Robertson struggled for years to overcome her addiction, to battle a TB infection, and to manage her HIV as well. She became involved with the Thistle Farms Residential Program, called Magdalene, which defines itself on its website as “a two-year residential community, offering women survivors of trafficking, prostitution, and addiction the time and space they need to heal.” Robertson is still involved with Thistle Farms, serving as the National Sales Director of their Body & Home social enterprise and is also a speaker and an advocate for people struggling to overcome the hurdles she herself has faced.

“It’s been an amazing journey,” she said of her life and where it has taken her.

Those are almost exactly the words Raffanti uses when describing the 25 years of the VCCC. The center now has satellite locations in Columbia, Cookeville and Springfield (all held in local health departments), and the VCCC’s current location in Vanderbilt Health at One Hundred Oaks is not only an attractive, state-of-the-art clinical facility but houses research and education components as well.
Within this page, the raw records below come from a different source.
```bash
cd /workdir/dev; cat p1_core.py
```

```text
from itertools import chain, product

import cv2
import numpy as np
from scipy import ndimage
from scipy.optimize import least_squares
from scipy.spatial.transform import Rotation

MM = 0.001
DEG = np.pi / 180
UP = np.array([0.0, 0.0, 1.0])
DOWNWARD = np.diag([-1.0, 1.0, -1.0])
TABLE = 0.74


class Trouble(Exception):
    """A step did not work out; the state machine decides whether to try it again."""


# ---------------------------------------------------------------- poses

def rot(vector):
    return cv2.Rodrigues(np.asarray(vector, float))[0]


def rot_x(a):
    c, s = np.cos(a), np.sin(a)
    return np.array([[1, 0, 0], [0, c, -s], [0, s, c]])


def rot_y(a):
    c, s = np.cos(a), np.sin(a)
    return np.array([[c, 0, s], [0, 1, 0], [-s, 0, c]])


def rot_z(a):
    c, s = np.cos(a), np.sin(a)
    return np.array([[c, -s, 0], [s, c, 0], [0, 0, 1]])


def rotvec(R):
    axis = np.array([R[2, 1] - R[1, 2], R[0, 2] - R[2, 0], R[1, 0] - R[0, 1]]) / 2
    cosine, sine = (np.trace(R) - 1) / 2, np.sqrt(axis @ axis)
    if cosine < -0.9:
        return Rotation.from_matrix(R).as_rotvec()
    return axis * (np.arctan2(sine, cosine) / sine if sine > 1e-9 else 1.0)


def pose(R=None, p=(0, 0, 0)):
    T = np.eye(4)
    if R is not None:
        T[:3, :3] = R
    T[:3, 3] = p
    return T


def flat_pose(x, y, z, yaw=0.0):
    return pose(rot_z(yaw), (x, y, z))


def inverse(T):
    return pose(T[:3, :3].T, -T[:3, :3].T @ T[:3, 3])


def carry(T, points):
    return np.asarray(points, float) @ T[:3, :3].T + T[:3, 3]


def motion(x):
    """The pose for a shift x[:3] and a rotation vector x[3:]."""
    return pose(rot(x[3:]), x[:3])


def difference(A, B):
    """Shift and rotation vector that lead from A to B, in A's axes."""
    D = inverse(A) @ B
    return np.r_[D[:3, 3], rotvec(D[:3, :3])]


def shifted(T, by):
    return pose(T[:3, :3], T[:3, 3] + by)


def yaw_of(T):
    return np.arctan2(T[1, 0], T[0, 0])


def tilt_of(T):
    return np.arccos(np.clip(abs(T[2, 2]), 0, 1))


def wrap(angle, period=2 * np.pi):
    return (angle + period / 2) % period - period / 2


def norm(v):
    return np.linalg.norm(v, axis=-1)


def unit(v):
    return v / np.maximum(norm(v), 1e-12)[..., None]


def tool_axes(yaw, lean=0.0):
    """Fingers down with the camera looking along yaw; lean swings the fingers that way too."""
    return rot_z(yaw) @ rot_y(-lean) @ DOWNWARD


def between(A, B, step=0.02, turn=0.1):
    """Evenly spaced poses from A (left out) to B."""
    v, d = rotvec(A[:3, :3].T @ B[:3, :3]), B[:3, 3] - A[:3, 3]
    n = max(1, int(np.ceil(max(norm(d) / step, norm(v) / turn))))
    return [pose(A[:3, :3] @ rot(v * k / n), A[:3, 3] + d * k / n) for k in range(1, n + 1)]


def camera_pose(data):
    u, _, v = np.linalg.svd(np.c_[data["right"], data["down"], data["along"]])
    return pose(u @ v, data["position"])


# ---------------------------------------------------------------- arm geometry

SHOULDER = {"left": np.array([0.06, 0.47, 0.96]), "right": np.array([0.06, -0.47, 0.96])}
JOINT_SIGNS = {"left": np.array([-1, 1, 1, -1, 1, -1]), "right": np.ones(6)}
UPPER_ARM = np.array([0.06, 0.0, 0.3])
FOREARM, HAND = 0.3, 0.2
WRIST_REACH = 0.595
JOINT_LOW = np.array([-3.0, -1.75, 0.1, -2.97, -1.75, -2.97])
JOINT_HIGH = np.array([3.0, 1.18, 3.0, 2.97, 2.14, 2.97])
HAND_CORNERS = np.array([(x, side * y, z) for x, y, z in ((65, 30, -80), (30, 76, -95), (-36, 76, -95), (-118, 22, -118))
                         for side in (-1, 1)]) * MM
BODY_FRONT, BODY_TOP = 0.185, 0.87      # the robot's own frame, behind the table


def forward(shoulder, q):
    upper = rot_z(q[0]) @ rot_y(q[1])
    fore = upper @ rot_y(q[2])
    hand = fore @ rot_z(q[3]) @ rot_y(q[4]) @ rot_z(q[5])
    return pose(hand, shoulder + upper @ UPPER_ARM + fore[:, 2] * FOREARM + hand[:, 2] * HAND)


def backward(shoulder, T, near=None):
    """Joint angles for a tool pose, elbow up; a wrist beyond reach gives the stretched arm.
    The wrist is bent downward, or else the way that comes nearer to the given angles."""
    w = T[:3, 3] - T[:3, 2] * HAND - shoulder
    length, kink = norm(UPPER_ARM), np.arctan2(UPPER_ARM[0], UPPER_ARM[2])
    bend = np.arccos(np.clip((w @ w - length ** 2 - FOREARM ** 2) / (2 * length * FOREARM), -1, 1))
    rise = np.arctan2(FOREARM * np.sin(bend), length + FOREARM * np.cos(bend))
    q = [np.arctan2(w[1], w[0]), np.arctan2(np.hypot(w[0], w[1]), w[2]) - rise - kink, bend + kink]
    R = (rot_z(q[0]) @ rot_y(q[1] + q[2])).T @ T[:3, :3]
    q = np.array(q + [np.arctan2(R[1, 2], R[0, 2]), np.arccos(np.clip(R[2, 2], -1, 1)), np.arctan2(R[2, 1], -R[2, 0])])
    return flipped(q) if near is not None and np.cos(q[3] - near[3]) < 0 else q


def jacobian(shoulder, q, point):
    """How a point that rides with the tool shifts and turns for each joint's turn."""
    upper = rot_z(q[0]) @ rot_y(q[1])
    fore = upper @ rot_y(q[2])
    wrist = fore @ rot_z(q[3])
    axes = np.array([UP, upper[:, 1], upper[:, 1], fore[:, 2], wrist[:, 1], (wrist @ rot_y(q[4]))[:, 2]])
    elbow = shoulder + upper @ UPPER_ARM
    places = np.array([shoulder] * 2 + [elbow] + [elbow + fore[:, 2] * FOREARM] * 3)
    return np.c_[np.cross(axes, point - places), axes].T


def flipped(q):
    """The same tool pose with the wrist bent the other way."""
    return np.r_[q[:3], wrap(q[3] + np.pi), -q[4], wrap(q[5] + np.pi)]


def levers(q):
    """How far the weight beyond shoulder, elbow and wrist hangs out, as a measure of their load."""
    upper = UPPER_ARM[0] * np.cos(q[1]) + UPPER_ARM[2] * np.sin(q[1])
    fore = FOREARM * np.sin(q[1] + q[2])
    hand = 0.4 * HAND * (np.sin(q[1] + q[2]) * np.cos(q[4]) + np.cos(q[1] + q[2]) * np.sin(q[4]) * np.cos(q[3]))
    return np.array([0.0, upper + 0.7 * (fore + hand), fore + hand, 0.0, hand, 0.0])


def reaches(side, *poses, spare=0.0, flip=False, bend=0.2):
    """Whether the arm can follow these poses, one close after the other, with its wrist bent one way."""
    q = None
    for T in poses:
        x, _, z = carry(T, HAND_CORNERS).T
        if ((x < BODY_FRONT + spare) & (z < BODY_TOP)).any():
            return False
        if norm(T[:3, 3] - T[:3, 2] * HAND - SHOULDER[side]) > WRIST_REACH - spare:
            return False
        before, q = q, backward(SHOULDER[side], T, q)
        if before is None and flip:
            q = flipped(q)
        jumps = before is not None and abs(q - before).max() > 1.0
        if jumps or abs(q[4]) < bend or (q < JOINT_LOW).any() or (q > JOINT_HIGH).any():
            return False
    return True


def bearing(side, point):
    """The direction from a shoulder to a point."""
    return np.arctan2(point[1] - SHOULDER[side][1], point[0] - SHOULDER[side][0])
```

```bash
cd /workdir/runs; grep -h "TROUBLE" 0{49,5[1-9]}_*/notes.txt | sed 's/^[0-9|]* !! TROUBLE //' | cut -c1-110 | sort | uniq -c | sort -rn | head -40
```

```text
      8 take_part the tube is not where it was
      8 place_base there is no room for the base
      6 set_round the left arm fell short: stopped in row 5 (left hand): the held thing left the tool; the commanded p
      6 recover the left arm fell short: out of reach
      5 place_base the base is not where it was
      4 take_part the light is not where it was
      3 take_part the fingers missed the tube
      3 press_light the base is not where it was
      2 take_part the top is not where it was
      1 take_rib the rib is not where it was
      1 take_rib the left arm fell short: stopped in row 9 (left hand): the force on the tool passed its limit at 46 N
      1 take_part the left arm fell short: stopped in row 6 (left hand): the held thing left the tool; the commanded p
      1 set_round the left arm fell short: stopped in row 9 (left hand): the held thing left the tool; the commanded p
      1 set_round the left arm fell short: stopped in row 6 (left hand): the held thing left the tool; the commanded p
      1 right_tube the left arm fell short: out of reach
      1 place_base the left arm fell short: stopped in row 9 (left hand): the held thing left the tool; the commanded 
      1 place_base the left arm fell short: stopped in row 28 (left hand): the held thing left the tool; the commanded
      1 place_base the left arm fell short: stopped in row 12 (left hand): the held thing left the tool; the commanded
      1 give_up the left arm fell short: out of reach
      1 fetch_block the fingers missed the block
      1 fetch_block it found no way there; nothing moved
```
National and international groups regularly visit in order to take its model back and apply it in their own clinics.

The clinical care offered includes specialists in pediatrics, psychiatry and obstetrics, as well as nurses, nurse practitioners, dietitians and case managers.

“These are incredible people to work with, they are mission-driven,” Raffanti said.

The work of the obstetrics staff draws special praise from Byram: “We have followed hundreds of moms who have delivered almost 500 babies, and only one of those hundreds of babies turned out to be HIV positive,” she noted with pride.

“We have more than 4,000 active patients,” Raffanti said. He added that his experience in his quarter century at the VCCC has confirmed the importance of health care that it rooted in the life experiences of patients. “Health goes way beyond a diagnosis and a prescription,” he said.

To observe and celebrate the VCCC and the impact it has had on its patients’ lives, an anniversary event is being planned for June 29. Details of the event will be announced later.